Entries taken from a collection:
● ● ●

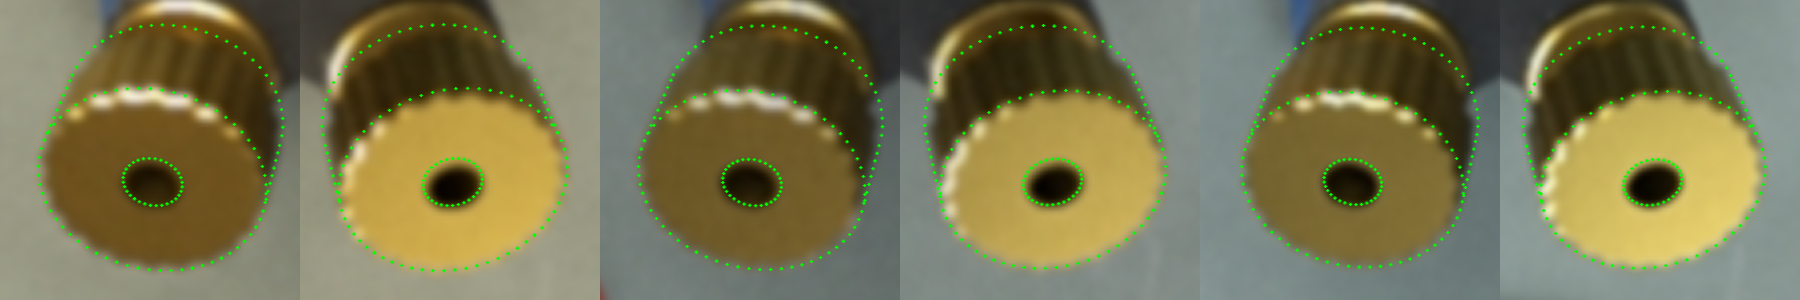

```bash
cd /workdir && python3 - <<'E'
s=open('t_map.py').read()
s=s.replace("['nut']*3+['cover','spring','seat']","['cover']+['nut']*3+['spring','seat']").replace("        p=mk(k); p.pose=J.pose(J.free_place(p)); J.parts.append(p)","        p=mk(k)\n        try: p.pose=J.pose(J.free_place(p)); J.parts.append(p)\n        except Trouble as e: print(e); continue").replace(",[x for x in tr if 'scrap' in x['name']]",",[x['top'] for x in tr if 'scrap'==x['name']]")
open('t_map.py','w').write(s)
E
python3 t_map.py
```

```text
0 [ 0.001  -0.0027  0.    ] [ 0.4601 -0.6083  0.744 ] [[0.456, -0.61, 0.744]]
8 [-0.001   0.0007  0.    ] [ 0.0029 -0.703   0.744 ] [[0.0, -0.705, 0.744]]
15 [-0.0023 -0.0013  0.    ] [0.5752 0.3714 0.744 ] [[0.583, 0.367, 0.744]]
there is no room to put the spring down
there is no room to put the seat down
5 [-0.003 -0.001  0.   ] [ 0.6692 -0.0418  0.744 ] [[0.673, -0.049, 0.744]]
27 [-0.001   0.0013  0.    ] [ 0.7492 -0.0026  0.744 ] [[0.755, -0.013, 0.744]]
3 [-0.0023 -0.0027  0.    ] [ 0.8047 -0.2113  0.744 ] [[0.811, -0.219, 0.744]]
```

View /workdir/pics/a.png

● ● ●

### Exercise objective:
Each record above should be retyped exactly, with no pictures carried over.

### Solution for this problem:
```bash
cd /workdir && python3 - <<'E'
s=open('t_map.py').read()
s=s.replace("['nut']*3+['cover','spring','seat']","['cover']+['nut']*3+['spring','seat']").replace("        p=mk(k); p.pose=J.pose(J.free_place(p)); J.parts.append(p)","        p=mk(k)\n        try: p.pose=J.pose(J.free_place(p)); J.parts.append(p)\n        except Trouble as e: print(e); continue").replace(",[x for x in tr if 'scrap' in x['name']]",",[x['top'] for x in tr if 'scrap'==x['name']]")
open('t_map.py','w').write(s)
E
python3 t_map.py
```

```text
0 [ 0.001  -0.0027  0.    ] [ 0.4601 -0.6083  0.744 ] [[0.456, -0.61, 0.744]]
8 [-0.001   0.0007  0.    ] [ 0.0029 -0.703   0.744 ] [[0.0, -0.705, 0.744]]
15 [-0.0023 -0.0013  0.    ] [0.5752 0.3714 0.744 ] [[0.583, 0.367, 0.744]]
there is no room to put the spring down
there is no room to put the seat down
5 [-0.003 -0.001  0.   ] [ 0.6692 -0.0418  0.744 ] [[0.673, -0.049, 0.744]]
27 [-0.001   0.0013  0.    ] [ 0.7492 -0.0026  0.744 ] [[0.755, -0.013, 0.744]]
3 [-0.0023 -0.0027  0.    ] [ 0.8047 -0.2113  0.744 ] [[0.811, -0.219, 0.744]]
```

View /workdir/pics/a.png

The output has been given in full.